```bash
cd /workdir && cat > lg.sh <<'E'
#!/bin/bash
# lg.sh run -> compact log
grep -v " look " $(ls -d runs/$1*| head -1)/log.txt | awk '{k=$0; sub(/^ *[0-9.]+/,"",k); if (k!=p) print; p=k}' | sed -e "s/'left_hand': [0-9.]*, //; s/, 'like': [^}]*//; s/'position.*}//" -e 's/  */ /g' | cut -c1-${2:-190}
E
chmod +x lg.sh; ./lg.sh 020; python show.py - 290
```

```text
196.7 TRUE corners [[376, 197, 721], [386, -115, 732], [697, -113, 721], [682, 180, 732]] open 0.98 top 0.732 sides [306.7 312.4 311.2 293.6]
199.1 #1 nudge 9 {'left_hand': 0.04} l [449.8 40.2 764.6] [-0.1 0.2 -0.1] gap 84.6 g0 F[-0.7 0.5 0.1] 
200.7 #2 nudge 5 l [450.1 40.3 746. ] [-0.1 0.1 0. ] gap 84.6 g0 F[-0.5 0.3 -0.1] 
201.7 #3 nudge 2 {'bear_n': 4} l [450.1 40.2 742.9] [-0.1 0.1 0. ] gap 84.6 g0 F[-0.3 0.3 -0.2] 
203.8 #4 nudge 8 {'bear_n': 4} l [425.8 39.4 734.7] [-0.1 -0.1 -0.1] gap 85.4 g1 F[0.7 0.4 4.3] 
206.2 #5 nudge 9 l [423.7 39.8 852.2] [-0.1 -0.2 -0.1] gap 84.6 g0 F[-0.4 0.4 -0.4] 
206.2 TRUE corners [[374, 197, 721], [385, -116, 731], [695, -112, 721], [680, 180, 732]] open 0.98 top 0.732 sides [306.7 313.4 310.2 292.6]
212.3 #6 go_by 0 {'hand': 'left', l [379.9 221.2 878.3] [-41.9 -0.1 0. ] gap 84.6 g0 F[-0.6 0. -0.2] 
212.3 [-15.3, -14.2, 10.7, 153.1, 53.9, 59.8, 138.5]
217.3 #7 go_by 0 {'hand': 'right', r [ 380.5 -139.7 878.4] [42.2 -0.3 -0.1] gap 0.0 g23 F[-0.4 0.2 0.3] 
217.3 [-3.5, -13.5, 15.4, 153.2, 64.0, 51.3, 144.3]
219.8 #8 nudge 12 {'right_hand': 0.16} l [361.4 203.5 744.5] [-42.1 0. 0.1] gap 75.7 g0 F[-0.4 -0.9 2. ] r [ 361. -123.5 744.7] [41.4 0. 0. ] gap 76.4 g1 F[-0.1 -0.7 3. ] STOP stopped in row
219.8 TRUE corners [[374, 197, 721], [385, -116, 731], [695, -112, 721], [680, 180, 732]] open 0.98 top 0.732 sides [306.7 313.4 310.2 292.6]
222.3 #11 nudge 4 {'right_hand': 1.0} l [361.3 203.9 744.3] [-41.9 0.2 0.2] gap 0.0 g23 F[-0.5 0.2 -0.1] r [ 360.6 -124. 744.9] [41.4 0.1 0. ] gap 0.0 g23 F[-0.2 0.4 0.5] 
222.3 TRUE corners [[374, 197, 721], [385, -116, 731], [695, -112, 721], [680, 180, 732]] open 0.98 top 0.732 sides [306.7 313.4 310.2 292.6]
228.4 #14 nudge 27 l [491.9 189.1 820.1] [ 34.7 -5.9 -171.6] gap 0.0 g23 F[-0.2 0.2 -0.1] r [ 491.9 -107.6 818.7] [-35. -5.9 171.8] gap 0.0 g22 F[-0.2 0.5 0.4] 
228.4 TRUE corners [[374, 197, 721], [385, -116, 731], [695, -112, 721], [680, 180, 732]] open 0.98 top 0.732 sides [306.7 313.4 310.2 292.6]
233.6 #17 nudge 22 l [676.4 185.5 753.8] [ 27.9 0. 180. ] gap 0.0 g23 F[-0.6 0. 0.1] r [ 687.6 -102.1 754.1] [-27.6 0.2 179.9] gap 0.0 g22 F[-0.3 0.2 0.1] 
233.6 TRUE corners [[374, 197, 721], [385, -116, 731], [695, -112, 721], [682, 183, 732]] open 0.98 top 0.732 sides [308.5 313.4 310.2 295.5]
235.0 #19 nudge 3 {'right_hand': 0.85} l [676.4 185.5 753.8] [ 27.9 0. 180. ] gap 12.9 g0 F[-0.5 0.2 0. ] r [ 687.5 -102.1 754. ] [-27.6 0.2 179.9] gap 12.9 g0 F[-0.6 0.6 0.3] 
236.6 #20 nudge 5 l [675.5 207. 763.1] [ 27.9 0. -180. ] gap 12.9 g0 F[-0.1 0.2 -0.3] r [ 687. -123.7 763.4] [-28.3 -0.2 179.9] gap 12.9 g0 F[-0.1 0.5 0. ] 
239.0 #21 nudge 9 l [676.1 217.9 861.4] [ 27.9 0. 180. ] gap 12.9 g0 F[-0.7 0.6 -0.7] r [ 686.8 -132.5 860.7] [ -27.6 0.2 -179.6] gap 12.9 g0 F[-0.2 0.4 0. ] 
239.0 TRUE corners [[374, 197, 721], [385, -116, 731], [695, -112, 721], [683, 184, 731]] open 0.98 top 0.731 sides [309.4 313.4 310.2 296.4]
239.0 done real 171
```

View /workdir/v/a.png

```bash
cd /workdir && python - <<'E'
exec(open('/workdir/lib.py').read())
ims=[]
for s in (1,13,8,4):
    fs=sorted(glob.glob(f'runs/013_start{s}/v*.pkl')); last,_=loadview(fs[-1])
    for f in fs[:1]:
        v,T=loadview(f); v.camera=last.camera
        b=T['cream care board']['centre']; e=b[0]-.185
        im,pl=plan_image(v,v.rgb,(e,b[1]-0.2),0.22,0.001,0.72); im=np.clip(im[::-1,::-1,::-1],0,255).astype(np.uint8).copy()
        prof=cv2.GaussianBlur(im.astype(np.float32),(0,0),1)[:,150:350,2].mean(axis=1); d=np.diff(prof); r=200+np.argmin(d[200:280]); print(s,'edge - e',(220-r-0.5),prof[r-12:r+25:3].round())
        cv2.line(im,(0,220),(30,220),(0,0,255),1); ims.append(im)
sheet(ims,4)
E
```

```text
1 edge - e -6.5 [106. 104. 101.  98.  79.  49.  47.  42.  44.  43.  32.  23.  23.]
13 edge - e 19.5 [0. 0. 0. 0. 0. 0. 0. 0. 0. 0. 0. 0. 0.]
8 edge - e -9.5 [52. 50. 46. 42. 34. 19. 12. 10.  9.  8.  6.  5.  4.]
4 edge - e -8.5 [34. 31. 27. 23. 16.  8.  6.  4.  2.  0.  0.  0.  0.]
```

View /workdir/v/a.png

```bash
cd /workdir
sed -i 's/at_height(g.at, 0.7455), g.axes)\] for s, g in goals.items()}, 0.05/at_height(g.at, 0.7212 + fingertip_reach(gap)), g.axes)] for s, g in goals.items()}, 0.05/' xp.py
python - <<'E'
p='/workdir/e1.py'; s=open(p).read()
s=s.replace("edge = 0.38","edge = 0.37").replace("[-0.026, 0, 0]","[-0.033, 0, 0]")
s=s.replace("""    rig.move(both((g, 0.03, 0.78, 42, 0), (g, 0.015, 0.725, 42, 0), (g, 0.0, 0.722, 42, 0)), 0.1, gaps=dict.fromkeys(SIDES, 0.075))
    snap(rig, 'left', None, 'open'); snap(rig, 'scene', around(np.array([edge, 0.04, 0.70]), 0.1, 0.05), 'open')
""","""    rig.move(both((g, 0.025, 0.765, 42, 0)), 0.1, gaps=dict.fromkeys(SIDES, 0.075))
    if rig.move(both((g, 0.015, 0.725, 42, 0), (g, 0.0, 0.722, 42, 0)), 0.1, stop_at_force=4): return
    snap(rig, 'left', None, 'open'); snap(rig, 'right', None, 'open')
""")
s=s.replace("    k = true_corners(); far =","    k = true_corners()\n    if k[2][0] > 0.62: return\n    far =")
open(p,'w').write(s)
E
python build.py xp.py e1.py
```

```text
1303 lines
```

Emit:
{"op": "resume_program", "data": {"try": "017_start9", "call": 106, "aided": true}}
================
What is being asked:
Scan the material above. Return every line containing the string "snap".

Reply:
    snap(rig, 'left', None, 'open'); snap(rig, 'scene', around(np.array([edge, 0.04, 0.70]), 0.1, 0.05), 'open')
    snap(rig, 'left', None, 'open'); snap(rig, 'right', None, 'open')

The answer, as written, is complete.